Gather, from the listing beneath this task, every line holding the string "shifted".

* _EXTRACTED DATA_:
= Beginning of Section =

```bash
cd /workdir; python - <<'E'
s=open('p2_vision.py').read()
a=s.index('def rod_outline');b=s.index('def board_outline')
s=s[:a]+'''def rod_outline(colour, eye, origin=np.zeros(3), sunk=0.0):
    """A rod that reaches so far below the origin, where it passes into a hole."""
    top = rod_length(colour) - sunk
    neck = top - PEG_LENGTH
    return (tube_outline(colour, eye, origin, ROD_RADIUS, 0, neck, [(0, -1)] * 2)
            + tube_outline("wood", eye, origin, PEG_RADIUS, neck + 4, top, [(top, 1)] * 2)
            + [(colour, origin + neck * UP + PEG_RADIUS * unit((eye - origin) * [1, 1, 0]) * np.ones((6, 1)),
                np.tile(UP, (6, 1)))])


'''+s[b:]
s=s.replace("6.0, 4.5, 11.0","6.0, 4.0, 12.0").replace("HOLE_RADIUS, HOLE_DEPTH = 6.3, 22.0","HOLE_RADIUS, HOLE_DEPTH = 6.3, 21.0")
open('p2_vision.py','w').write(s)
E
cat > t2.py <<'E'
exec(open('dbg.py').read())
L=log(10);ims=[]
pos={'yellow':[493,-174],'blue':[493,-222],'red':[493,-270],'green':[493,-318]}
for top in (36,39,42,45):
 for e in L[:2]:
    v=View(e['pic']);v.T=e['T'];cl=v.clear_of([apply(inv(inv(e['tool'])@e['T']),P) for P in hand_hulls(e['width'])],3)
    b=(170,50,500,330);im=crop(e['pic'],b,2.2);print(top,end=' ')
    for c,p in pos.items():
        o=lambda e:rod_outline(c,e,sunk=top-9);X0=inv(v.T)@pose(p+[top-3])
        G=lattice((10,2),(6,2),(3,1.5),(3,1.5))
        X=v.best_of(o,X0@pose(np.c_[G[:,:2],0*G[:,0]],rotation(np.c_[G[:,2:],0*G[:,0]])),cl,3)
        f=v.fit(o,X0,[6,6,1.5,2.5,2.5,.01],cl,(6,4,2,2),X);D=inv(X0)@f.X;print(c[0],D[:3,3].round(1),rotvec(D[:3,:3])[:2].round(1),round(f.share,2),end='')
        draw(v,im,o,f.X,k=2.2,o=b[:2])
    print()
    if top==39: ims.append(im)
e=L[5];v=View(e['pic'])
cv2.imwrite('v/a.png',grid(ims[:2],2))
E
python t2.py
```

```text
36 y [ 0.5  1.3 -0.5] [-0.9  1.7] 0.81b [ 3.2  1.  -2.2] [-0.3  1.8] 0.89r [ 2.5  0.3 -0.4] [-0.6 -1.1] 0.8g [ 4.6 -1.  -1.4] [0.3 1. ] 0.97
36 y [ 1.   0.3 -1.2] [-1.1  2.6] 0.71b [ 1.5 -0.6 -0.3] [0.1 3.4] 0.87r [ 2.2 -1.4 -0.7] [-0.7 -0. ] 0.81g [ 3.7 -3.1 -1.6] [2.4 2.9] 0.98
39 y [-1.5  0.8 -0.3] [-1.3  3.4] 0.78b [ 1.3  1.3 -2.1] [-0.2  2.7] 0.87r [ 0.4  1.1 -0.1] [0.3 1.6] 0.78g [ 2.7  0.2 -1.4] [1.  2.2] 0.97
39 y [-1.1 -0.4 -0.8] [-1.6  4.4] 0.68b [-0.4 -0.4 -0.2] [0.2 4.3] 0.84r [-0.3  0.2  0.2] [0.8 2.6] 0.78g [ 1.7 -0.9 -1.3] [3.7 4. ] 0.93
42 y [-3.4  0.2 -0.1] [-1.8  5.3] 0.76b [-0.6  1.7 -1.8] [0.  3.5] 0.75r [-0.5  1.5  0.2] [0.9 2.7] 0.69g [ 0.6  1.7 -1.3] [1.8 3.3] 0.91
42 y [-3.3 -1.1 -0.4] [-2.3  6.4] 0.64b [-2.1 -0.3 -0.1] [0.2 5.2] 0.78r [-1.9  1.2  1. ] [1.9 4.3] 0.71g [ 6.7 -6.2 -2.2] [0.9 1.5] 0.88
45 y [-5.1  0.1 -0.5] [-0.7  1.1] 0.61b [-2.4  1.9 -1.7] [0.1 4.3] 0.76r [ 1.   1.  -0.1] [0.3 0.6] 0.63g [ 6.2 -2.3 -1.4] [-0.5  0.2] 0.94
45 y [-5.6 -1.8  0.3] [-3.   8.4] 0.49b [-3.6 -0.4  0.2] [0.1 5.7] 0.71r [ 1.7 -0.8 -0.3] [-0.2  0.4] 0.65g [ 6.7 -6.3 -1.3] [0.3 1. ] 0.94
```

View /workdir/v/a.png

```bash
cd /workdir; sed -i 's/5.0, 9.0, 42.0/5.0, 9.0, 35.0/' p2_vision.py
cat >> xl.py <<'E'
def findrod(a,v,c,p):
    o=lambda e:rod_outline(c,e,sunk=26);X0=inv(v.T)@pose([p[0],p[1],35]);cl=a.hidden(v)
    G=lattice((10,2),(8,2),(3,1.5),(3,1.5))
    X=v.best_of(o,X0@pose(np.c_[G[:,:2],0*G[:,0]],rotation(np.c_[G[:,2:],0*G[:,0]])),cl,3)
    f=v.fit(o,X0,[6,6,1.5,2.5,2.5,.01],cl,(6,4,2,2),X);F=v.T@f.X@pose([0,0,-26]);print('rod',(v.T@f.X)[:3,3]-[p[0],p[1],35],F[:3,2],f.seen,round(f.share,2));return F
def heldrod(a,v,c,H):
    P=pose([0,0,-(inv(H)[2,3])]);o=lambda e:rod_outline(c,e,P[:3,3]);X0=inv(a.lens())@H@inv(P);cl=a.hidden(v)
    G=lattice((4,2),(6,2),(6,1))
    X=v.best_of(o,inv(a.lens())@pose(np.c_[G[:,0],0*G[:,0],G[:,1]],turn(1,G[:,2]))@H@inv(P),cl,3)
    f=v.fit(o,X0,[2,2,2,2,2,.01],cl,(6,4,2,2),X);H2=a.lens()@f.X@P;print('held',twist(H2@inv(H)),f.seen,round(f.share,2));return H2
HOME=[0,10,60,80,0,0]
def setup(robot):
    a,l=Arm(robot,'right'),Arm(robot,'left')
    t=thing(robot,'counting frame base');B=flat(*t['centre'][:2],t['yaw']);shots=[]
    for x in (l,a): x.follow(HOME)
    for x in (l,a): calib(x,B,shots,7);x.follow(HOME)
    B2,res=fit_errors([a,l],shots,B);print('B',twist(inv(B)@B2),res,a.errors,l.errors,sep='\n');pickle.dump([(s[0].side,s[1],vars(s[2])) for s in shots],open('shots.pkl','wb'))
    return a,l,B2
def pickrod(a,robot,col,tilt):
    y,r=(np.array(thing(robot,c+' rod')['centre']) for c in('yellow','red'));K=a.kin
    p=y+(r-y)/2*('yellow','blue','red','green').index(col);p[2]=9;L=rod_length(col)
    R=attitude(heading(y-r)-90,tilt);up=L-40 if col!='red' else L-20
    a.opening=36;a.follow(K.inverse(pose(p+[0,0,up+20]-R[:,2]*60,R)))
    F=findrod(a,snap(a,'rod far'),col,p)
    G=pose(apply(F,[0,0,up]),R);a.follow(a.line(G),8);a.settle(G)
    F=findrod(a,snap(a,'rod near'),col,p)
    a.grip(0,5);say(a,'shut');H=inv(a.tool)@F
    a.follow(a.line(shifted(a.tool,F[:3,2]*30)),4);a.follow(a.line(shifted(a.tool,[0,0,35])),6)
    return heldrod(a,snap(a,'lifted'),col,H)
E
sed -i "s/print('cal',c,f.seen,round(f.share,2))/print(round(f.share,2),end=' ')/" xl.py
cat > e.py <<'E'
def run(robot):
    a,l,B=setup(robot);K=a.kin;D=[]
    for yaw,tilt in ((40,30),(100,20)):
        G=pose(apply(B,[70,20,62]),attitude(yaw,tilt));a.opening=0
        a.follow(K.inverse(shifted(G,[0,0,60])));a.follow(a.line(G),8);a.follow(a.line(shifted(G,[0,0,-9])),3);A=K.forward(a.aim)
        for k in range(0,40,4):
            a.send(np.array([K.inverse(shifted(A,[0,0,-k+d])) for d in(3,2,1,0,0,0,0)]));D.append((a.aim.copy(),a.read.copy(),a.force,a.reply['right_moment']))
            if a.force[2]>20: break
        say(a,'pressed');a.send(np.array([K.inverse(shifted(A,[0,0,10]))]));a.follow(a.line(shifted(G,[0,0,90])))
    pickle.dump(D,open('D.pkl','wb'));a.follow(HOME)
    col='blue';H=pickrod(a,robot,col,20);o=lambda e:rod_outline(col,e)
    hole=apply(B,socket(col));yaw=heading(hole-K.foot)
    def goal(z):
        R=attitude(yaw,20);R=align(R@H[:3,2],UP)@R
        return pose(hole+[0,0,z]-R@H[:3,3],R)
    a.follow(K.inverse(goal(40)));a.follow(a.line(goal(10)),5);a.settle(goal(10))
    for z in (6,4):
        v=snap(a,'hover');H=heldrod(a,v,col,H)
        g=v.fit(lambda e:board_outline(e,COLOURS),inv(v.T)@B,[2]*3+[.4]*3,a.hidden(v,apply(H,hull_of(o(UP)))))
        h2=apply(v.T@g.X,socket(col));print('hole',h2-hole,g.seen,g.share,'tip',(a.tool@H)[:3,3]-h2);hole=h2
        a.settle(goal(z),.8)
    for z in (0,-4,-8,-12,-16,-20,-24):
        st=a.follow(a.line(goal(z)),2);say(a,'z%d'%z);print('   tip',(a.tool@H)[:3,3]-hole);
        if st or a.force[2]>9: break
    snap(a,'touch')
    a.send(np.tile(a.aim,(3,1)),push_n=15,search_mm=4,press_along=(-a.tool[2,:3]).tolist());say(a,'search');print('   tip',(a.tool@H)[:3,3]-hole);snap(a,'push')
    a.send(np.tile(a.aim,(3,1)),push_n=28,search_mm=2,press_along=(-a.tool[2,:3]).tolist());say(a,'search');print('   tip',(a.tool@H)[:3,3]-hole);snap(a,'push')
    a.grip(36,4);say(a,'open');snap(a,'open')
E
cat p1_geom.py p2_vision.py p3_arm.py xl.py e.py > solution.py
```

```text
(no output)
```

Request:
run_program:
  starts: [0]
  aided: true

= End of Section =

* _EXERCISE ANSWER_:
    a.follow(a.line(shifted(a.tool,F[:3,2]*30)),4);a.follow(a.line(shifted(a.tool,[0,0,35])),6)
        a.follow(K.inverse(shifted(G,[0,0,60])));a.follow(a.line(G),8);a.follow(a.line(shifted(G,[0,0,-9])),3);A=K.forward(a.aim)
            a.send(np.array([K.inverse(shifted(A,[0,0,-k+d])) for d in(3,2,1,0,0,0,0)]));D.append((a.aim.copy(),a.read.copy(),a.force,a.reply['right_moment']))
        say(a,'pressed');a.send(np.array([K.inverse(shifted(A,[0,0,10]))]));a.follow(a.line(shifted(G,[0,0,90])))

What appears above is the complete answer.